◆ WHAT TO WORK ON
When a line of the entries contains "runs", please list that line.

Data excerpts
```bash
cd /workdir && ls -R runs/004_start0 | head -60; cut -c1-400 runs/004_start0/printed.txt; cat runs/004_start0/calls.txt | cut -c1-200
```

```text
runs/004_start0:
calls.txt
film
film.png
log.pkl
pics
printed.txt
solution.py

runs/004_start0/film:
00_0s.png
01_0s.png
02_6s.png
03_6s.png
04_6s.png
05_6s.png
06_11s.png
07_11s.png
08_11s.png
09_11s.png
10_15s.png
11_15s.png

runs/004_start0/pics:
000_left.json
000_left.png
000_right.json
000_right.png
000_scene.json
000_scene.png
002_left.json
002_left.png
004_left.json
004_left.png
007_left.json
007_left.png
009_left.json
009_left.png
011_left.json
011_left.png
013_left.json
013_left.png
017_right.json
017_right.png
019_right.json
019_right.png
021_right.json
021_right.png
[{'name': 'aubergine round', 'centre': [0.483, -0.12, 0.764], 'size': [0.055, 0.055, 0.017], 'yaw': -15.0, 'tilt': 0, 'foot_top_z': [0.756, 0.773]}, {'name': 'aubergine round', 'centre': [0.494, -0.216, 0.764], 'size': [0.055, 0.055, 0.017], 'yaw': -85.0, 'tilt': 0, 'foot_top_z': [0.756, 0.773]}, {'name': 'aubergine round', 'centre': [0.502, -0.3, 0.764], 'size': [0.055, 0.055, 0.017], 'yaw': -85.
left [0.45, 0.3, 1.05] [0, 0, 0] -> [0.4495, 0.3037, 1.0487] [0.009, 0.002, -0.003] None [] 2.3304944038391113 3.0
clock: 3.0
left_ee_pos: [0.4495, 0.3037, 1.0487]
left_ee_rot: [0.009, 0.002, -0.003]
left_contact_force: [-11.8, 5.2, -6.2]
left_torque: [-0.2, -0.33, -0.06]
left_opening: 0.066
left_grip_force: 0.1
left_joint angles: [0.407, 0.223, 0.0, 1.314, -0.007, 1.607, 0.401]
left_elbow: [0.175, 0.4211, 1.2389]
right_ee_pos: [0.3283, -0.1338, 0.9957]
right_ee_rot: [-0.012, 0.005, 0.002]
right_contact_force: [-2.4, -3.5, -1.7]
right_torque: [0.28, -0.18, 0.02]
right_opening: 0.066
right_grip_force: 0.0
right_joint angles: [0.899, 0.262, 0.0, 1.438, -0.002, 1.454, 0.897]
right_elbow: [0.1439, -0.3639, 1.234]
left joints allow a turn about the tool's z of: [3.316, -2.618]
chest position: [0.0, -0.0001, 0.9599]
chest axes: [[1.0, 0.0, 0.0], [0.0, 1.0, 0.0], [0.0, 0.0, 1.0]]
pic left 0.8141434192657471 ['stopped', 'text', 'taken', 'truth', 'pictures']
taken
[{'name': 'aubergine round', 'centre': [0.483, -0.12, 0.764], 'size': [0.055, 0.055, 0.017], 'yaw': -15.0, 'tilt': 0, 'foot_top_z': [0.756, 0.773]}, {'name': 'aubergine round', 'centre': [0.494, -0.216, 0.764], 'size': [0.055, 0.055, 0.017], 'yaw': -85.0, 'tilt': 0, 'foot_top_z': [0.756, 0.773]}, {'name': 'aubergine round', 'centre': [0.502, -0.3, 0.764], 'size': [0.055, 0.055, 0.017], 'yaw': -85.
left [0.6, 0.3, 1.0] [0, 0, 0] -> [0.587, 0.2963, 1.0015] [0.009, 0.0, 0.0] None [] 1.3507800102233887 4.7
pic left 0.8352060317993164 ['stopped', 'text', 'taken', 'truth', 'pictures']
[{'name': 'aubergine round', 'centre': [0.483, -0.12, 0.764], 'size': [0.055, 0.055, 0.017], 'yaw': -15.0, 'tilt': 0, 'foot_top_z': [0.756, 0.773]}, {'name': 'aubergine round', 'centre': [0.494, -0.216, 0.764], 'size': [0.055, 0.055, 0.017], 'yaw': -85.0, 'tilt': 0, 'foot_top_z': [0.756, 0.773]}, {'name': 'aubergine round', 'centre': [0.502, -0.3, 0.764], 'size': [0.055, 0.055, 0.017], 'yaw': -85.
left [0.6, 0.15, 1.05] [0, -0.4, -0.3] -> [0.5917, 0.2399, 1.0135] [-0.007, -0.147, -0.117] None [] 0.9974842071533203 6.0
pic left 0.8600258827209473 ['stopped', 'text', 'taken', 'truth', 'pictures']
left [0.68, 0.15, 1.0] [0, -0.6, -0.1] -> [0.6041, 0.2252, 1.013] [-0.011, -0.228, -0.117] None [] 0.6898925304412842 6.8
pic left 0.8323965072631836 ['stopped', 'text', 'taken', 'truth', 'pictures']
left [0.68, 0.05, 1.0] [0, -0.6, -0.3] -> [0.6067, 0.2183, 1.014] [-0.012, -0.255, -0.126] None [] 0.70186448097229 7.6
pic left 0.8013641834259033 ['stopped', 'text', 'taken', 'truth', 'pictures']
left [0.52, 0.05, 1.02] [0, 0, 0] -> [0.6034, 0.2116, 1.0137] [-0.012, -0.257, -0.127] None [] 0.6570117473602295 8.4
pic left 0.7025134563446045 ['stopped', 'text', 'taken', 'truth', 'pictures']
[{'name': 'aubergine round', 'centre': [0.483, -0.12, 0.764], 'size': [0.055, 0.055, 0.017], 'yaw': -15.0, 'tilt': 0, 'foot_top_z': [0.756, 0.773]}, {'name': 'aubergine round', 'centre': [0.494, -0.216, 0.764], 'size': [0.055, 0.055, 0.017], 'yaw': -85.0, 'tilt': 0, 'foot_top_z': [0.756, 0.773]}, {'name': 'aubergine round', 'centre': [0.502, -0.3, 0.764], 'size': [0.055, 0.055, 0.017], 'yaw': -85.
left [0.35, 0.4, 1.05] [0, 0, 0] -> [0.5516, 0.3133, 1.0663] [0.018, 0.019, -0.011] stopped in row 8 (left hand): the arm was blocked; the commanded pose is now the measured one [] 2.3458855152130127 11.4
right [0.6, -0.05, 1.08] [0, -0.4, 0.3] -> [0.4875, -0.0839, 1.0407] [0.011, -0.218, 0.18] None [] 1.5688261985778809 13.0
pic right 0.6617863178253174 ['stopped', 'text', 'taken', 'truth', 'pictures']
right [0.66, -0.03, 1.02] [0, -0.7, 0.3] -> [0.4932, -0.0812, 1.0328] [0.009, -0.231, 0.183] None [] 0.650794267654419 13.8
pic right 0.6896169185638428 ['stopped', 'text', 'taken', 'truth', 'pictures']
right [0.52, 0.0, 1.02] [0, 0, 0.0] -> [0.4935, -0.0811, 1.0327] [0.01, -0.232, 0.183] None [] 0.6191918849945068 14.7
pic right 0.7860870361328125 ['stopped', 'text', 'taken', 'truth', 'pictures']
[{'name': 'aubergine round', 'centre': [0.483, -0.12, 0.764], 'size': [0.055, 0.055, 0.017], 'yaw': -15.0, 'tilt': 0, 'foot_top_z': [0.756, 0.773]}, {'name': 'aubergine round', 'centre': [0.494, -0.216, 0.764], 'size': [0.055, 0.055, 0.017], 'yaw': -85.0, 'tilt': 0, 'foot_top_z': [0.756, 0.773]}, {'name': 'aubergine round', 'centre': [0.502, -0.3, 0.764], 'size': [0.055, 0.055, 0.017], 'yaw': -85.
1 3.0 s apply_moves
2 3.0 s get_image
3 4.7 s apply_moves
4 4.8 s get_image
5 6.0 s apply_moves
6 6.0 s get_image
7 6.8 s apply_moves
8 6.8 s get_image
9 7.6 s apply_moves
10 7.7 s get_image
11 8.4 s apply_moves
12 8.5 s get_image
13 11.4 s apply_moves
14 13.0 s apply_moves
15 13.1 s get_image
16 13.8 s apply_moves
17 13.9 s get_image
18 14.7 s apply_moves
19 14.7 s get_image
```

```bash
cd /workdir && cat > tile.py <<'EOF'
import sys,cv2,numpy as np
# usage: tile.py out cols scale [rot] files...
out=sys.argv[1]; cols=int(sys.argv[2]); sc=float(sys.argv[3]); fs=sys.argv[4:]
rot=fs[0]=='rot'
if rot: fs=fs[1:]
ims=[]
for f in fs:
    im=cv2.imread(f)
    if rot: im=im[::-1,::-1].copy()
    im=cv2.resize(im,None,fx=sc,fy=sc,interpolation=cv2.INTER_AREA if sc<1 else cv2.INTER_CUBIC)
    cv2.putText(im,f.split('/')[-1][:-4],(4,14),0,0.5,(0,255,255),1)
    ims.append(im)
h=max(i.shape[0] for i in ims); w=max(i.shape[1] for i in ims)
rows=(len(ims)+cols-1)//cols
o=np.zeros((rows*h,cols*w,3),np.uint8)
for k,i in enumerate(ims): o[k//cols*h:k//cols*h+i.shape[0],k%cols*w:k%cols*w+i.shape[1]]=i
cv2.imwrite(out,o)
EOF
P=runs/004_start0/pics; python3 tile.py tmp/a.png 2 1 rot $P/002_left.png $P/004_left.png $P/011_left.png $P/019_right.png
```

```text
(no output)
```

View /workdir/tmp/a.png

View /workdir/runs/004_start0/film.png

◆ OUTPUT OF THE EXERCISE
cd /workdir && ls -R runs/004_start0 | head -60; cut -c1-400 runs/004_start0/printed.txt; cat runs/004_start0/calls.txt | cut -c1-200
runs/004_start0:
runs/004_start0/film:
runs/004_start0/pics:
P=runs/004_start0/pics; python3 tile.py tmp/a.png 2 1 rot $P/002_left.png $P/004_left.png $P/011_left.png $P/019_right.png
View /workdir/runs/004_start0/film.png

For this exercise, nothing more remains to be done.